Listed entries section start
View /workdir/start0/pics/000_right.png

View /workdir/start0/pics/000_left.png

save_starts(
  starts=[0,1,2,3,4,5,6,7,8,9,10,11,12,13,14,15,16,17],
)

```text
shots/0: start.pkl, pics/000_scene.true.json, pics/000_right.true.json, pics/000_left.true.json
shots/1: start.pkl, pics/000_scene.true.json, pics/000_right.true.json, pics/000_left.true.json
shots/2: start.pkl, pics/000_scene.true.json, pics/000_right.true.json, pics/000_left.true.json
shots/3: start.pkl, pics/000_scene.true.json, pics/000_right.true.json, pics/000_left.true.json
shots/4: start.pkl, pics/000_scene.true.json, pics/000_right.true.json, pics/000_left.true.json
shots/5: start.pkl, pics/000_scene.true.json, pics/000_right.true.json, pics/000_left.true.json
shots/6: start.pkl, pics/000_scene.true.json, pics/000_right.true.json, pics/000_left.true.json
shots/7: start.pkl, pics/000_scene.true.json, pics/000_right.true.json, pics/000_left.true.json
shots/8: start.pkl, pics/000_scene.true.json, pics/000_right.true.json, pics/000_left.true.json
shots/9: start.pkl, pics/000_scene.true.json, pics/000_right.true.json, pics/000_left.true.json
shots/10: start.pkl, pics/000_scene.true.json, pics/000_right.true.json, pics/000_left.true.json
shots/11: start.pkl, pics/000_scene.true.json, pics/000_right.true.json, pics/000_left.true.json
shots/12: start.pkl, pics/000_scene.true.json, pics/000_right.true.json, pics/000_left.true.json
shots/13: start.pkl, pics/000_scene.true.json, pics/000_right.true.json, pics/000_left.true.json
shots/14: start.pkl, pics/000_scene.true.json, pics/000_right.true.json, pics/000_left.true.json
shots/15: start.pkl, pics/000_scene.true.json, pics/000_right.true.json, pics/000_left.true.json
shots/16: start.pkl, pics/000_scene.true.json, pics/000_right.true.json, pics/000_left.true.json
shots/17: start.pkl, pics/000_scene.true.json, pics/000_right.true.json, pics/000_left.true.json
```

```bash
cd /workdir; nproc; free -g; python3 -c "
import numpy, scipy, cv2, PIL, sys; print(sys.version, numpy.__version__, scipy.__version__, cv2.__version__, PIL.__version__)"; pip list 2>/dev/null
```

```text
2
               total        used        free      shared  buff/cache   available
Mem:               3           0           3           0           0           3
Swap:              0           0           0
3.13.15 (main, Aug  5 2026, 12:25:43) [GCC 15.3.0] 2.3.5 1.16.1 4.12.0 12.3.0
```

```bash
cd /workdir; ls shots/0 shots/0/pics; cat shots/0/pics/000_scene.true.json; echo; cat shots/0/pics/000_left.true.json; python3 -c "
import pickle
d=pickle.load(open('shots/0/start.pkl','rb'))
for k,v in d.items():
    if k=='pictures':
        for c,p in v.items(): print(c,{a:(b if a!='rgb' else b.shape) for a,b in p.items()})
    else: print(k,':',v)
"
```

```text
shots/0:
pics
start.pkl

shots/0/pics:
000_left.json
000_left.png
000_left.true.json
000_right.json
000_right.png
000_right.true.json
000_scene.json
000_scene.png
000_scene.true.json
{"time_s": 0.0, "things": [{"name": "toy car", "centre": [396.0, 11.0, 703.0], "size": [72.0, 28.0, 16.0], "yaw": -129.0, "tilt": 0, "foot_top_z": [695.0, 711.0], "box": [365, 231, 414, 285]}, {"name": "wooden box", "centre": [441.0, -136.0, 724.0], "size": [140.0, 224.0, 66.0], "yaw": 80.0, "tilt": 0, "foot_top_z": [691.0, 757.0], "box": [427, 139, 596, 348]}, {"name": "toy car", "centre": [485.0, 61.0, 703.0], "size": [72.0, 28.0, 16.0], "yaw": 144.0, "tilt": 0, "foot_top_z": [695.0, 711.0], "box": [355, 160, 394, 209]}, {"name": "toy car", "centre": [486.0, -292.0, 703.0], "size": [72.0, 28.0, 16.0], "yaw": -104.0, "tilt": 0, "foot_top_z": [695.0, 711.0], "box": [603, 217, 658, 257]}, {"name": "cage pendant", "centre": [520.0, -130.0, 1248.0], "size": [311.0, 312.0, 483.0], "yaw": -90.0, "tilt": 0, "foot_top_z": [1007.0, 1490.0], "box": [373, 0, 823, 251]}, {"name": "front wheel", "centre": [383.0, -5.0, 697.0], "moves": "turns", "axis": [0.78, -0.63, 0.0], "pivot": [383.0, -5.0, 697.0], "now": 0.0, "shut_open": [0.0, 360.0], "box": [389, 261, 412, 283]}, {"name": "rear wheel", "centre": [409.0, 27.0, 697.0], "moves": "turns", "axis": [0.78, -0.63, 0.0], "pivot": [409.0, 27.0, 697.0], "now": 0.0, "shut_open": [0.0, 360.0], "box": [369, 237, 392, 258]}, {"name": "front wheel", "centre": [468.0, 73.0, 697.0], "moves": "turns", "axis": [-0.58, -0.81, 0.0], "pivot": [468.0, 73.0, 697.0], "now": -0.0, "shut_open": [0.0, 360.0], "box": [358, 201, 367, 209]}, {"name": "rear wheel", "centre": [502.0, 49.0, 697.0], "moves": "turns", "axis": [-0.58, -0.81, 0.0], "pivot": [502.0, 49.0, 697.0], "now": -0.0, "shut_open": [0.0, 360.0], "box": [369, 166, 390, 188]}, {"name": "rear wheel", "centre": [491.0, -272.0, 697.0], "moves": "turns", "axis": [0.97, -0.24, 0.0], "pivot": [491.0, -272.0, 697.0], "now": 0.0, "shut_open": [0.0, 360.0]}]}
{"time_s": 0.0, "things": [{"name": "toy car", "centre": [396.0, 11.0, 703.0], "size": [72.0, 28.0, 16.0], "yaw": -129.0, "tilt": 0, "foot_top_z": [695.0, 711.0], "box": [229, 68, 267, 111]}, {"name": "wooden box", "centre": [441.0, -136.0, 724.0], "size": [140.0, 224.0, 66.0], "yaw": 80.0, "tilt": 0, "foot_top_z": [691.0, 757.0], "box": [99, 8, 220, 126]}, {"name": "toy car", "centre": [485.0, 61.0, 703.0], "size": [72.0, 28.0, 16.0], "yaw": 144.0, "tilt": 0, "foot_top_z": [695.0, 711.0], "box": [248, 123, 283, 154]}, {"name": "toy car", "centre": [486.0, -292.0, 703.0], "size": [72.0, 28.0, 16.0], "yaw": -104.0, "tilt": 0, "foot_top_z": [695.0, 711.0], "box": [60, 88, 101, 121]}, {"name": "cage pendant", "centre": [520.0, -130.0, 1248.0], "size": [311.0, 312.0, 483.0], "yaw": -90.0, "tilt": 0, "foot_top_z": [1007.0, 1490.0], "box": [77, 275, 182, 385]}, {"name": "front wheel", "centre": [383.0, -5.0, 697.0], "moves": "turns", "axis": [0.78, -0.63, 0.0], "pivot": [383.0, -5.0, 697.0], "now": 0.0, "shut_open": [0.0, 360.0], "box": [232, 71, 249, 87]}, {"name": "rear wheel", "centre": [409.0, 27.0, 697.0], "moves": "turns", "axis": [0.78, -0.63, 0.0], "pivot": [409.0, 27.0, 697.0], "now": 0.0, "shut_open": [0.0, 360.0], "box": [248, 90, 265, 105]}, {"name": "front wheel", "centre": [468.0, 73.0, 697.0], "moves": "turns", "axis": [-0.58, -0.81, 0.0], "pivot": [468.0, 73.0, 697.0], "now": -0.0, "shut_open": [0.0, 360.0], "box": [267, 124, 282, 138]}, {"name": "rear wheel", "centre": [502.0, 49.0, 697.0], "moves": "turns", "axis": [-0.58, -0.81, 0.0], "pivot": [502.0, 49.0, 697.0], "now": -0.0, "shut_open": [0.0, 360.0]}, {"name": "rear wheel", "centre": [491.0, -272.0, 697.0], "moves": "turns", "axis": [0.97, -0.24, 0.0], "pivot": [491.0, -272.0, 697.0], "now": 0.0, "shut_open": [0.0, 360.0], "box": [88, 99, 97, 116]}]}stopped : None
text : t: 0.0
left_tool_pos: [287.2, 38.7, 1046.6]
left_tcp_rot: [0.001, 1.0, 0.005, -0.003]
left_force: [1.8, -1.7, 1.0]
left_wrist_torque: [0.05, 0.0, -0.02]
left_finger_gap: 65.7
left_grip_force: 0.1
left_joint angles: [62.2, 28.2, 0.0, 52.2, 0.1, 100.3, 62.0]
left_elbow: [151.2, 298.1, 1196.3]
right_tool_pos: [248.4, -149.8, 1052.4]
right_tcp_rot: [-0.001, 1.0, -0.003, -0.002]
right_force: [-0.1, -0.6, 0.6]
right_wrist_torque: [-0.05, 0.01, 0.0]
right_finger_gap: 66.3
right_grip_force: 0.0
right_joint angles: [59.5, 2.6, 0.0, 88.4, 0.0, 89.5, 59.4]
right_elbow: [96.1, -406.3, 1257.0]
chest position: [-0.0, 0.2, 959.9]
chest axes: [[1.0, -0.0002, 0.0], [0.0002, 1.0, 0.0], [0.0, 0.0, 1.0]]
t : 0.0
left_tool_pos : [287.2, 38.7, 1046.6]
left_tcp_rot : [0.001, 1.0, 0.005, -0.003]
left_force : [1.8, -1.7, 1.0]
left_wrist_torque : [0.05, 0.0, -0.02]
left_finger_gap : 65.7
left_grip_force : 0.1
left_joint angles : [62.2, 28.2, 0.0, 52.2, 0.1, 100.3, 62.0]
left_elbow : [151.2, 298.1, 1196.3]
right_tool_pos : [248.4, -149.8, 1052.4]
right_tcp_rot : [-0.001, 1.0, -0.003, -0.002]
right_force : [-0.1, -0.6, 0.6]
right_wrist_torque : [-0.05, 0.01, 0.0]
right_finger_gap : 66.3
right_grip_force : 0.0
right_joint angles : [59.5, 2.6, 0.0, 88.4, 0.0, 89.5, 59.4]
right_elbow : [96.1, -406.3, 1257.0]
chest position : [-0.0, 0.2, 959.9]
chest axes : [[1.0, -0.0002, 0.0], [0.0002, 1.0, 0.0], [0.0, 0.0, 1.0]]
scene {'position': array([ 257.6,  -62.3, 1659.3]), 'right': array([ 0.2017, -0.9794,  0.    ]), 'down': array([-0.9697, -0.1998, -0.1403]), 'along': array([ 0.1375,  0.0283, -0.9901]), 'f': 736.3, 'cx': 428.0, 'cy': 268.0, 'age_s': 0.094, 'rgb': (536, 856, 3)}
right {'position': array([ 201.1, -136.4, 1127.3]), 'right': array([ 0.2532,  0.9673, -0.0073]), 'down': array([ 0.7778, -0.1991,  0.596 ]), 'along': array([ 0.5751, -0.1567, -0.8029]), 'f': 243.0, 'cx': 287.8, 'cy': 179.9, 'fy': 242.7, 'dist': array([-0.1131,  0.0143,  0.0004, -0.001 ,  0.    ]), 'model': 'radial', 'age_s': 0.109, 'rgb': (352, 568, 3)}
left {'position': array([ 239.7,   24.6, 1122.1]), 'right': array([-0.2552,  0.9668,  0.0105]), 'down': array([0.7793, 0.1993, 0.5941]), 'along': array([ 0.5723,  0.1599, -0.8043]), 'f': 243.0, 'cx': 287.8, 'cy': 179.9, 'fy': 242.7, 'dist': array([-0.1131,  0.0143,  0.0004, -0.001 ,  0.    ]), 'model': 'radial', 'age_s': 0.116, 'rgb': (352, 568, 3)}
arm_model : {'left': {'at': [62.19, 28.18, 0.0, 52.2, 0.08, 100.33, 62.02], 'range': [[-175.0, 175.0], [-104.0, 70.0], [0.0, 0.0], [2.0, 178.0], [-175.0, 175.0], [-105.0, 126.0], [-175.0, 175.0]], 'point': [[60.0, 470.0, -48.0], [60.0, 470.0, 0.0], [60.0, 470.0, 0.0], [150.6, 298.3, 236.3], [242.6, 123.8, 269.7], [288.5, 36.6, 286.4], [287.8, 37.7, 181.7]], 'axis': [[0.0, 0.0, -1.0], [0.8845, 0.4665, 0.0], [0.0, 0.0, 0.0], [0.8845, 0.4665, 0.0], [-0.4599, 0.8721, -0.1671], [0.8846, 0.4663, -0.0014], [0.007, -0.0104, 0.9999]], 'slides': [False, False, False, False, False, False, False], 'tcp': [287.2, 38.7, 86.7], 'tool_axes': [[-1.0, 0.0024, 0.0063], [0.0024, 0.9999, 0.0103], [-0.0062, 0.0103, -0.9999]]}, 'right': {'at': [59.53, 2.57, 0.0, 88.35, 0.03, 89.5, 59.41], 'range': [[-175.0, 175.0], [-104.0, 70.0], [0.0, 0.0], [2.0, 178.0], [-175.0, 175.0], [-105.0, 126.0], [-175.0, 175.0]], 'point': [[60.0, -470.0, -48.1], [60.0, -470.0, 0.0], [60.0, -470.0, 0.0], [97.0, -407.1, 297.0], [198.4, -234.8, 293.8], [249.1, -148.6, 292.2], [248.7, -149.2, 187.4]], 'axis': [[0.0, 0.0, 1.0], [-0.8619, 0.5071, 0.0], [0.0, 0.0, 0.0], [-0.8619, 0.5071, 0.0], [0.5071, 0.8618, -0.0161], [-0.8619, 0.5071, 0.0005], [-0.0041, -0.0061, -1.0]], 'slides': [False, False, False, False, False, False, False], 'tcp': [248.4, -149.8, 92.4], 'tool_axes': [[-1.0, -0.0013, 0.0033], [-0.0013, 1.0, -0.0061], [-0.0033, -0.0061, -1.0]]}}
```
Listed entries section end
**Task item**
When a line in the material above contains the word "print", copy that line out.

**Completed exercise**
import numpy, scipy, cv2, PIL, sys; print(sys.version, numpy.__version__, scipy.__version__, cv2.__version__, PIL.__version__)"; pip list 2>/dev/null
        for c,p in v.items(): print(c,{a:(b if a!='rgb' else b.shape) for a,b in p.items()})
    else: print(k,':',v)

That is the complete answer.